Indirect band gap in graphene from modulation of the Fermi velocity

TL;DR

This paper theoretically investigates how a periodic heterostructure substrate influences graphene's electronic properties, revealing an indirect band gap caused by spatially varying Fermi velocity, with implications for nanoelectronic device design.

Contribution

It introduces an exact solution of the Dirac equation with position-dependent Fermi velocity and band gap, demonstrating the emergence of an indirect band gap in graphene due to substrate effects.

Findings

Superlattice minibands with gaps due to substrate-induced symmetry breaking

Spatial Fermi velocity variation leads to an indirect band gap

Constant Fermi velocity case reproduces known direct band gap results

Abstract

In this work we study theoretically the electronic properties of a sheet of graphene grown on a periodic heterostructure substrate.

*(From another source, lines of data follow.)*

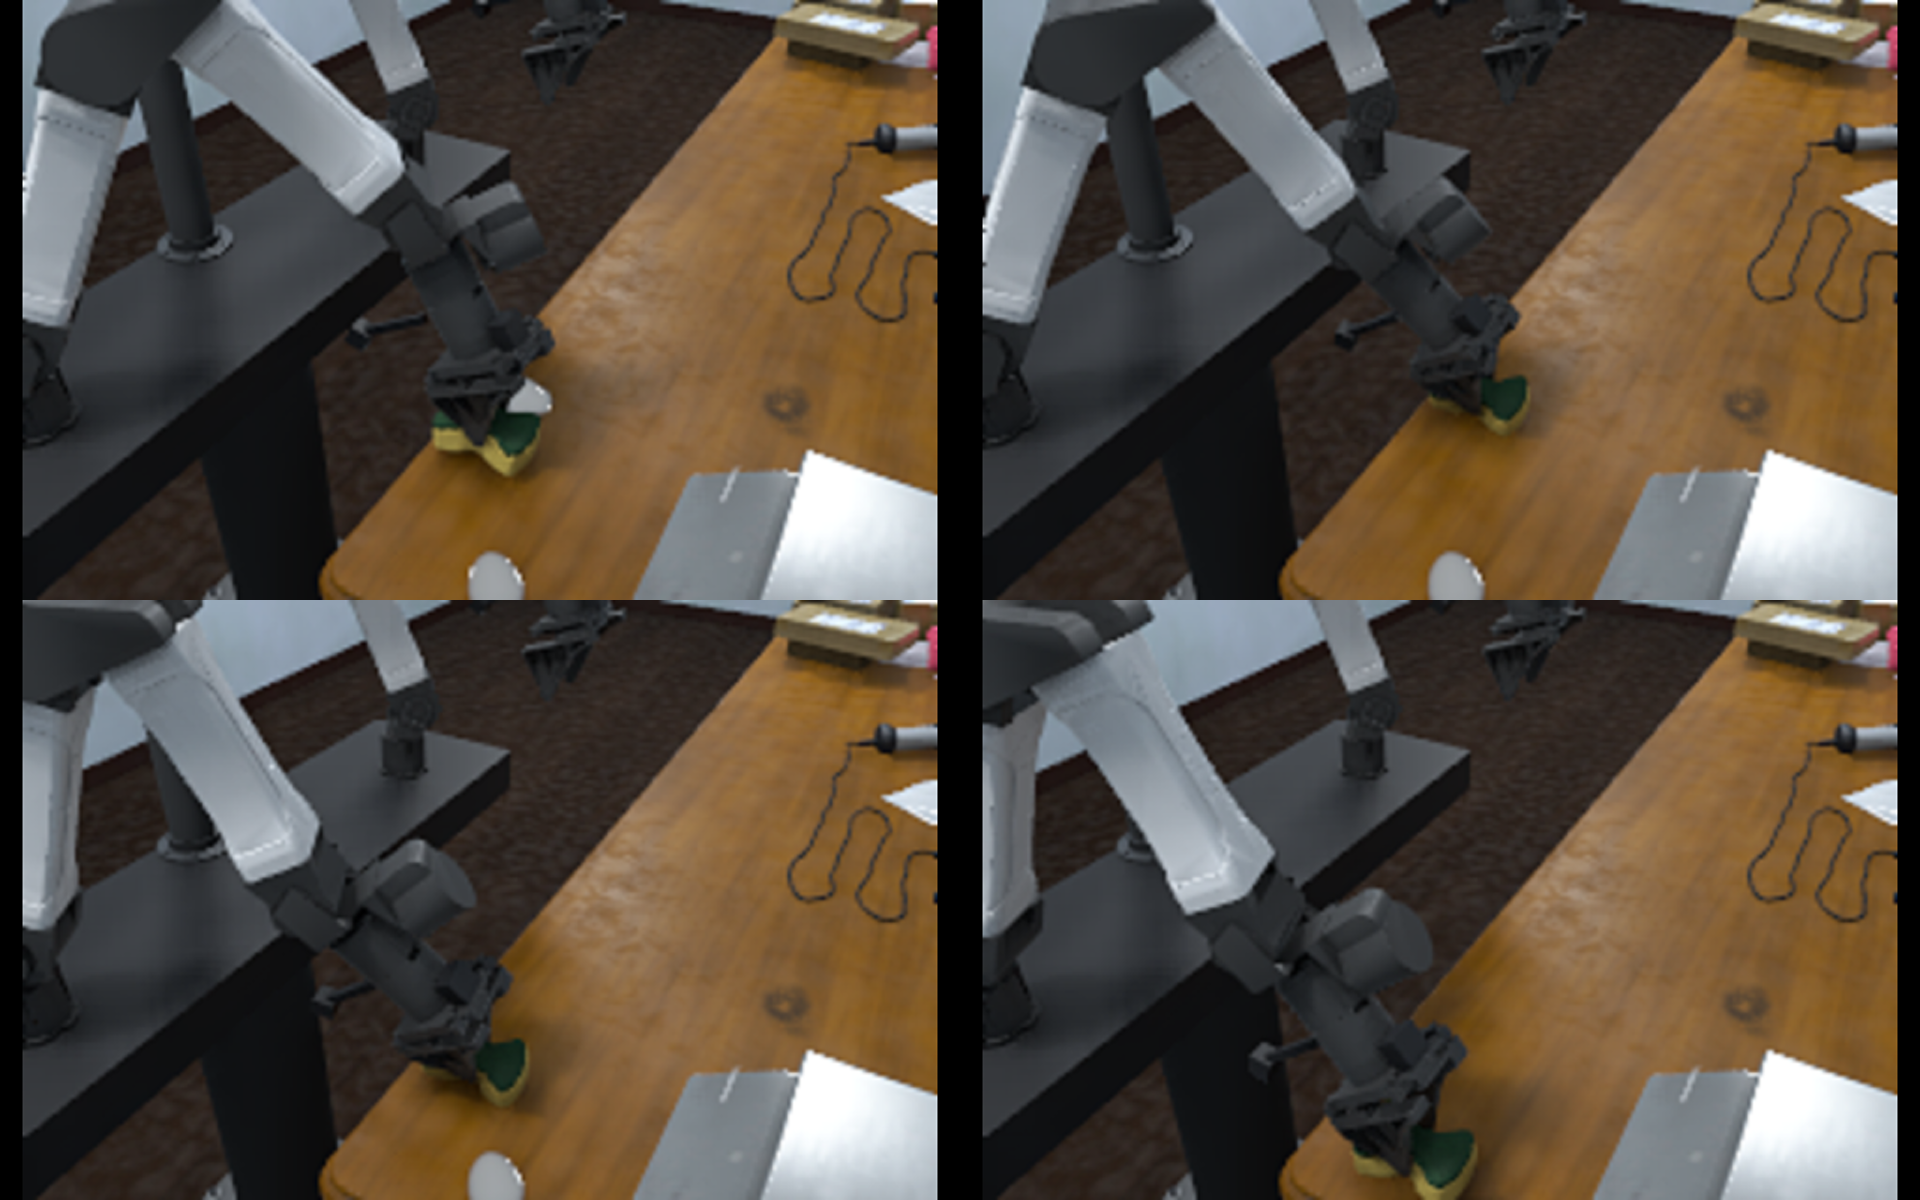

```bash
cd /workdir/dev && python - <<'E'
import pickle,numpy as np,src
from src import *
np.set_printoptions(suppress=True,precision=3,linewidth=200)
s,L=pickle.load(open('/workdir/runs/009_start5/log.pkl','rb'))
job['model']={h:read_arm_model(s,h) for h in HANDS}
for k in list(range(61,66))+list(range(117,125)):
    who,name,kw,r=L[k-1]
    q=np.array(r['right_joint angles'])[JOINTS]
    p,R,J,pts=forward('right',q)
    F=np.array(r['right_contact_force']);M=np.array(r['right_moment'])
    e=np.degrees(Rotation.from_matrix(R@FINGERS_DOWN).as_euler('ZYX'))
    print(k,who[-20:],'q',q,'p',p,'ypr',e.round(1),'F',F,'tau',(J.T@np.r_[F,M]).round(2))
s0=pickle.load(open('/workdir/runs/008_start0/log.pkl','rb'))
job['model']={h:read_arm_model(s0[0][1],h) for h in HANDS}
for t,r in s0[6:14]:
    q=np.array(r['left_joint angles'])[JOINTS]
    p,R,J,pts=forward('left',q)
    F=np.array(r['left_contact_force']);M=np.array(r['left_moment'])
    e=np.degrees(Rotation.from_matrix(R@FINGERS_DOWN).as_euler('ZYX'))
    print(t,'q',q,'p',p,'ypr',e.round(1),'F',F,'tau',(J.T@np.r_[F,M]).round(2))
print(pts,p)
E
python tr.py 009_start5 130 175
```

We write an effective Dirac equation, which includes a dependence of both the band gap and the Fermi velocity on the position, due to the influence of the substrate. This way, both bandgap and Fermi velocity enter the Dirac equation as operators. The Dirac equation is solved exactly and we find the superlattice minibands with gaps due to the breaking of translational symmetry induced by the underlying heterostructure. The spatial dependence of the Fermi velocity makes the band gap be indirect, bringing about interesting possibilities for applications in the design of nanoelectronic devices. In the limit of constant Fermi velocity we obtain a band structure, with direct band gap, very close to the one previously found in the literature, obtained using the transfer matrix method.